EBAY CHOOSES SUN FOR THE LONG HAUL Sun Selected as the Premier Supplier of Servers, Software, Storage and Service for eBay After a rigorous review of different proposals from the industry's largest computer manufacturers, eBay©, the world's leading online personal trading community, announced Tuesday that it has selected Sun Microsystems Inc. as its premier supplier of servers, software, storage and professional services.
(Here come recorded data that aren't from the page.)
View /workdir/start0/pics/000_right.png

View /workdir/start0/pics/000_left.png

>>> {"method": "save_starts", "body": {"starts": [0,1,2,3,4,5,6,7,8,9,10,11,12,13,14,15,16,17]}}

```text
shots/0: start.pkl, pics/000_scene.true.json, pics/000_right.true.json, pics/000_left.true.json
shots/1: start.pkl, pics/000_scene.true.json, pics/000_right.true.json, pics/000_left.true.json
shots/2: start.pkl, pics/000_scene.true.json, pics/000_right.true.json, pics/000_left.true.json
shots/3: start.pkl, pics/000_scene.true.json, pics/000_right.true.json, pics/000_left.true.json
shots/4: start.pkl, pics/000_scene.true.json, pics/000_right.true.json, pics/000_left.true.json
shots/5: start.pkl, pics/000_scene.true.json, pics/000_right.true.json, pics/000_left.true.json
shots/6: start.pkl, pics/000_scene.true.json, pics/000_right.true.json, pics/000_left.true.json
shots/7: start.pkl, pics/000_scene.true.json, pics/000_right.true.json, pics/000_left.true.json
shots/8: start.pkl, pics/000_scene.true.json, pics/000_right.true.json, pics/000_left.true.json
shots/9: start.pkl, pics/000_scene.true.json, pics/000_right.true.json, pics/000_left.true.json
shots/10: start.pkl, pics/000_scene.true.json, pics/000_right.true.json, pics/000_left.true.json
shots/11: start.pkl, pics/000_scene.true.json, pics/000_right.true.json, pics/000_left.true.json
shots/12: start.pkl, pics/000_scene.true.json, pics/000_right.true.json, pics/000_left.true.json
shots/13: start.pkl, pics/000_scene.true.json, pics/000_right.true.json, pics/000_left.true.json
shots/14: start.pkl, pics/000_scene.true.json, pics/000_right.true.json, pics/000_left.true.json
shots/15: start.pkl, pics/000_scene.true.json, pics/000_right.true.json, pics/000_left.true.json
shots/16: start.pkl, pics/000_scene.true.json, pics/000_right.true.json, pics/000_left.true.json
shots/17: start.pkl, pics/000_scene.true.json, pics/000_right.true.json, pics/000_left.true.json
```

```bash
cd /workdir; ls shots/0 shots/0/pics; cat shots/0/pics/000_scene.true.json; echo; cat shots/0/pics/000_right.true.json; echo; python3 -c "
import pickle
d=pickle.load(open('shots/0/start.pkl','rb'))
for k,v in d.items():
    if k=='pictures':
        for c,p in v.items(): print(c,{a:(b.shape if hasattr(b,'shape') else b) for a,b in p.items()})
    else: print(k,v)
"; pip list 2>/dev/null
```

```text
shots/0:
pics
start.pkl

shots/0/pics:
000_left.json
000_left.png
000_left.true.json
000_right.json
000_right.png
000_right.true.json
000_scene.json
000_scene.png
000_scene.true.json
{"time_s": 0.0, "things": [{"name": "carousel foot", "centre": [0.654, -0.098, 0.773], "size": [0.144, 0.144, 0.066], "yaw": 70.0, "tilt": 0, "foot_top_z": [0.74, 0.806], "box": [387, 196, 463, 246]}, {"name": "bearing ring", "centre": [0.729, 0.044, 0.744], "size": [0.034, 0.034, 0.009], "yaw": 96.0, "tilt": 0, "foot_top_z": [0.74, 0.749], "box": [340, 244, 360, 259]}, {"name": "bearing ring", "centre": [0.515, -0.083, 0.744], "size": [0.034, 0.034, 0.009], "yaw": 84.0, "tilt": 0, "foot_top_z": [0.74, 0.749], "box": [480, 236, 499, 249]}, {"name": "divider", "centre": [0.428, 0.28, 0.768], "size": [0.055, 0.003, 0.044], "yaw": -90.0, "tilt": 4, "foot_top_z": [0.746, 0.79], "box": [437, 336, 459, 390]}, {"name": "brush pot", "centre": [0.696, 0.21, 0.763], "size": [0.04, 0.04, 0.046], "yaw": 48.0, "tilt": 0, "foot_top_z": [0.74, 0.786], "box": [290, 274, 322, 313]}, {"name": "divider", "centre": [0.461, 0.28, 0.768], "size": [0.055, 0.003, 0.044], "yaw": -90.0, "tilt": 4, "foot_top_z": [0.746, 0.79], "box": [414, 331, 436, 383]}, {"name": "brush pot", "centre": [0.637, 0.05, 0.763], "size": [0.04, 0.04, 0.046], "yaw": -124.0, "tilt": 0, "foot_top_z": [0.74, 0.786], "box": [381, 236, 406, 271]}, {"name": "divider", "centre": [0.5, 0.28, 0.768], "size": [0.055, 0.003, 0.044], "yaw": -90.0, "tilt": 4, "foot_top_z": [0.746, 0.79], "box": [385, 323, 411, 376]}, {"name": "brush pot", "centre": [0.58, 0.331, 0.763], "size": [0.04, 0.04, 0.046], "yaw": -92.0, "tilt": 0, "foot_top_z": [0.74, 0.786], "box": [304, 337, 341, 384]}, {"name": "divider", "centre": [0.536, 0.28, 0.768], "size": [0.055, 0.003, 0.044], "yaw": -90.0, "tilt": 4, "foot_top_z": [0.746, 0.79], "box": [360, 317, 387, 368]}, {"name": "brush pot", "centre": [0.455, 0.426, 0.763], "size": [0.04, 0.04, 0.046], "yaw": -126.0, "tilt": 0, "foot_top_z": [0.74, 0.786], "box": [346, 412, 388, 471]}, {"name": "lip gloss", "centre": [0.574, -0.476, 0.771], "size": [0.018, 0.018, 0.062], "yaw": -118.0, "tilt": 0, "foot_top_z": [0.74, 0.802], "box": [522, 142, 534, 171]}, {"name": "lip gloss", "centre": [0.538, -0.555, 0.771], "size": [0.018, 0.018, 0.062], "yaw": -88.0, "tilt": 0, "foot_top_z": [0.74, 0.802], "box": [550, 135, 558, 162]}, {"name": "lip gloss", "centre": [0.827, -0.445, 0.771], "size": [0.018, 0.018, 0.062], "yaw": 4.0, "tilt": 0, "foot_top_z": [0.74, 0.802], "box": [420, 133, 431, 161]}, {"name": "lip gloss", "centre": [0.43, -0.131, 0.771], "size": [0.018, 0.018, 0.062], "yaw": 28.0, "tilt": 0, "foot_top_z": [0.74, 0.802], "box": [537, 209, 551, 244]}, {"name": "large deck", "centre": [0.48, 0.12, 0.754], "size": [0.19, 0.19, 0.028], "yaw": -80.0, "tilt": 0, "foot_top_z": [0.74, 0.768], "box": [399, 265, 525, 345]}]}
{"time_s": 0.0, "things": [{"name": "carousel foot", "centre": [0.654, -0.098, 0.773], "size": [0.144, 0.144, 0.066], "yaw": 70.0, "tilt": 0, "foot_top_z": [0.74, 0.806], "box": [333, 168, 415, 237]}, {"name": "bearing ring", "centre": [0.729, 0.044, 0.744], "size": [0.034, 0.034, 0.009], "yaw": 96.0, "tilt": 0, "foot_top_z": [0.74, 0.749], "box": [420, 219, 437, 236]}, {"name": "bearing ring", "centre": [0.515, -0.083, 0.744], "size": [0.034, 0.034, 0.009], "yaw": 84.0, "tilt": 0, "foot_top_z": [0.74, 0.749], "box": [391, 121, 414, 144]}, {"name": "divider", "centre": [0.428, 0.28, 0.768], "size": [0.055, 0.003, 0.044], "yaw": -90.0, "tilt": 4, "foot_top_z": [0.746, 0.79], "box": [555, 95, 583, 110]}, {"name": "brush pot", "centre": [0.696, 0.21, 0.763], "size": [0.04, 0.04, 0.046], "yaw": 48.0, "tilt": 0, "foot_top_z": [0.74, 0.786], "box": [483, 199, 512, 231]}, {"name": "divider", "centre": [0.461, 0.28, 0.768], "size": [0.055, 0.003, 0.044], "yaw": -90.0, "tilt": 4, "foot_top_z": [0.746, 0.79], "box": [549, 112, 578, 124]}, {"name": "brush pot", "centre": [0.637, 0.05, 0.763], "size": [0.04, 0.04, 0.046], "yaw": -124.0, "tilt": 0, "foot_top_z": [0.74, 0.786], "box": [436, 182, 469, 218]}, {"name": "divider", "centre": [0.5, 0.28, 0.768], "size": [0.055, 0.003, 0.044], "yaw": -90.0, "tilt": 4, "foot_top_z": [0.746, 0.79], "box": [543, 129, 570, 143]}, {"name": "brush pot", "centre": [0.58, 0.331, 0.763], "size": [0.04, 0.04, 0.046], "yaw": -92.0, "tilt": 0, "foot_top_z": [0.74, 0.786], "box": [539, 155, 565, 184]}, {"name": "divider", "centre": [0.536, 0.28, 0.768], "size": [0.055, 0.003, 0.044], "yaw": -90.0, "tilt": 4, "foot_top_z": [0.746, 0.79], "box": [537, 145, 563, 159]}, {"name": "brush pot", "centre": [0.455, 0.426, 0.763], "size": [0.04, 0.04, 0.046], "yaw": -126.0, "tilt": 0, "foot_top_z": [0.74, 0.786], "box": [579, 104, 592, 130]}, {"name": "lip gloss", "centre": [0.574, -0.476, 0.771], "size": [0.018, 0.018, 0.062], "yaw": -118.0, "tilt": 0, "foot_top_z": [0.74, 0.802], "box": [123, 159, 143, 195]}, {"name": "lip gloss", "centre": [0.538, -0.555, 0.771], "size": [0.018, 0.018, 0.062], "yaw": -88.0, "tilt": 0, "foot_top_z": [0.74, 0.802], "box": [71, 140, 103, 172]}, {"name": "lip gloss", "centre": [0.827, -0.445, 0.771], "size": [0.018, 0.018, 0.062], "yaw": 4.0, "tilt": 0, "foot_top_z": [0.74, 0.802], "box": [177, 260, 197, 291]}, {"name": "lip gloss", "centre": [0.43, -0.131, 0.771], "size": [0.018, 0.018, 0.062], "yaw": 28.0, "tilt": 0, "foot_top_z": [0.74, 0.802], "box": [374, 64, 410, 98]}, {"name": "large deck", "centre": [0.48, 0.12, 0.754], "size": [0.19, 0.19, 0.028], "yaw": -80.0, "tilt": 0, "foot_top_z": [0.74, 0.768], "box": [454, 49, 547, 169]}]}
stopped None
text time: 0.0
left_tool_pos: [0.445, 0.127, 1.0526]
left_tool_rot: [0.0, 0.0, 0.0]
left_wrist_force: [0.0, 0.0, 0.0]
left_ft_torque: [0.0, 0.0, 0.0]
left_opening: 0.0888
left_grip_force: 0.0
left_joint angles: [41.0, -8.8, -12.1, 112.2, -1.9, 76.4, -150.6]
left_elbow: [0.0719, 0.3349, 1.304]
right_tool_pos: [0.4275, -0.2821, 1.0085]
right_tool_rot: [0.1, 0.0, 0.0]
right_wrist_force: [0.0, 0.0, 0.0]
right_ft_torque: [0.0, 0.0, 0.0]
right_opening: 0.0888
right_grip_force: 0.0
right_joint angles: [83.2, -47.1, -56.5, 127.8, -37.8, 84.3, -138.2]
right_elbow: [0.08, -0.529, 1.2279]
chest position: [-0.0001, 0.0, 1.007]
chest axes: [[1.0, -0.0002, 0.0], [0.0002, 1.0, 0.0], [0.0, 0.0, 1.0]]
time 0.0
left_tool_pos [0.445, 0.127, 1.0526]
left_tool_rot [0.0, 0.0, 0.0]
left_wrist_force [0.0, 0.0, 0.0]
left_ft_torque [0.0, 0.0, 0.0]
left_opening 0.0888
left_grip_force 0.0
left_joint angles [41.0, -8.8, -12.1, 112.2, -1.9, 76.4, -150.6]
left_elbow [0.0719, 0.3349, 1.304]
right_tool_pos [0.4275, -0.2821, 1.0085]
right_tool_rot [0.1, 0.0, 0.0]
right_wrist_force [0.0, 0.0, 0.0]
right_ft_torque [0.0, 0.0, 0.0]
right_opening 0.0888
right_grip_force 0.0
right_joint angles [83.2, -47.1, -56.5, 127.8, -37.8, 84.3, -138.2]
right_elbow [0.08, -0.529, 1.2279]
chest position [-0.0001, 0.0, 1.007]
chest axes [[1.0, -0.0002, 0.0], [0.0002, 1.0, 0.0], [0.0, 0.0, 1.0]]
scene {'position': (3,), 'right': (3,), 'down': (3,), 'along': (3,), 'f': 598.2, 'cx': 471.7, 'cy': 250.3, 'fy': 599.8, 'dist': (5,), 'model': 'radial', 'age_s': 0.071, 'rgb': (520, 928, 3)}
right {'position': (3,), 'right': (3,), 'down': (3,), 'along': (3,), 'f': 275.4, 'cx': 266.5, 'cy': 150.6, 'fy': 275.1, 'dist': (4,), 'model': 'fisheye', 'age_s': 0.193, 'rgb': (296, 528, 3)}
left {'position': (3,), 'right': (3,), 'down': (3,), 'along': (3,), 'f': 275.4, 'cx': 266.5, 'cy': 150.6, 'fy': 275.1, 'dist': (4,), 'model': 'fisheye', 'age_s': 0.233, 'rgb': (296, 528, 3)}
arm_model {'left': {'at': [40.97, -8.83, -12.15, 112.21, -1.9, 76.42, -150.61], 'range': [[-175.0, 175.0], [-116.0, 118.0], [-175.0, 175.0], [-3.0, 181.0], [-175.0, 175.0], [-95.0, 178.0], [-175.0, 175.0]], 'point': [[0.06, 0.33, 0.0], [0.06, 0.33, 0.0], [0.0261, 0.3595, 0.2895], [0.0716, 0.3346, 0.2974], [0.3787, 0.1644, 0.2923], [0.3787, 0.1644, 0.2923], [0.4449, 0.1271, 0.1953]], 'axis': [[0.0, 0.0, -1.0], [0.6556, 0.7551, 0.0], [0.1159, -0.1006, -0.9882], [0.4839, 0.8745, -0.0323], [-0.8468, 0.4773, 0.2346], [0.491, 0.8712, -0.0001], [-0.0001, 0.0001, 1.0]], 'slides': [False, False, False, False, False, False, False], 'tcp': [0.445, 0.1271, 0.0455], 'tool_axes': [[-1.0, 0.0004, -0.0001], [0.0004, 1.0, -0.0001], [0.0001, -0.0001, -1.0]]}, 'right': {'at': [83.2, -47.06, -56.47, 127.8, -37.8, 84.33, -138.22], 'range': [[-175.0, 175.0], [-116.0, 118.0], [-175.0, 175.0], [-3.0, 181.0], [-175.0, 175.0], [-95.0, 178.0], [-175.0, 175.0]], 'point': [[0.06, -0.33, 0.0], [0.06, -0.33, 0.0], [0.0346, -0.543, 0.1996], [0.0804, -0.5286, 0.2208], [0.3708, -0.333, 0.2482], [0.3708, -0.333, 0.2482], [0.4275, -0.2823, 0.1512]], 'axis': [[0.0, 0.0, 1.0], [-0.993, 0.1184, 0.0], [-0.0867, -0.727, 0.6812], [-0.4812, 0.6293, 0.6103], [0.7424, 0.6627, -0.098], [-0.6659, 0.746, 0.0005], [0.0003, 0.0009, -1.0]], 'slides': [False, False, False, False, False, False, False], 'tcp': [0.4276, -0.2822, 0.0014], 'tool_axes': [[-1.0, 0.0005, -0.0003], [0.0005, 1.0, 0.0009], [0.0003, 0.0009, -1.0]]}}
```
Running on Sun technology since its earliest days in 1995, today eBay is one of the Internet's most heavily trafficked sites, with more than 1.8 million daily unique visitors and over $12 million in gross merchandise sales transacted on the site each day.
Both Hewlett-Packard Company and IBM competed to capture eBay's business, but were rebuffed by the strength of Sun's product and service offerings.
"After carefully weighing our options and determining our needs for eBay's future system architecture, we decided that Sun has clearly demonstrated a proven combination of technology performance and service," said Maynard Webb, president of eBay Technologies. "Sun has been with us from the very beginning and has helped make eBay the success it is today. We will continue to work very hard together to continually advance eBay's site reliability and scalability."
The eBay site is built around Sun Enterprise[tm] servers running the Solaris[tm] operating environment, as well as Sun StorEdge[tm] storage devices. Sun's Professional Services team is assisting eBay technical experts in designing the company's future-generation architecture.
"Sun is proud to be the premier technology supplier for eBay, and to work together to provide eBay's customers with the performance and reliability they expect," said Edward Zander, president and COO of Sun Microsystems. "Sun clearly has the technology and service capabilities to help manage eBay's tremendous database volumes, while continuing to grow with the company's infrastructure needs."
Execution between the two parties is expected during the next several weeks. Other terms and financial details of the deal have not been disclosed.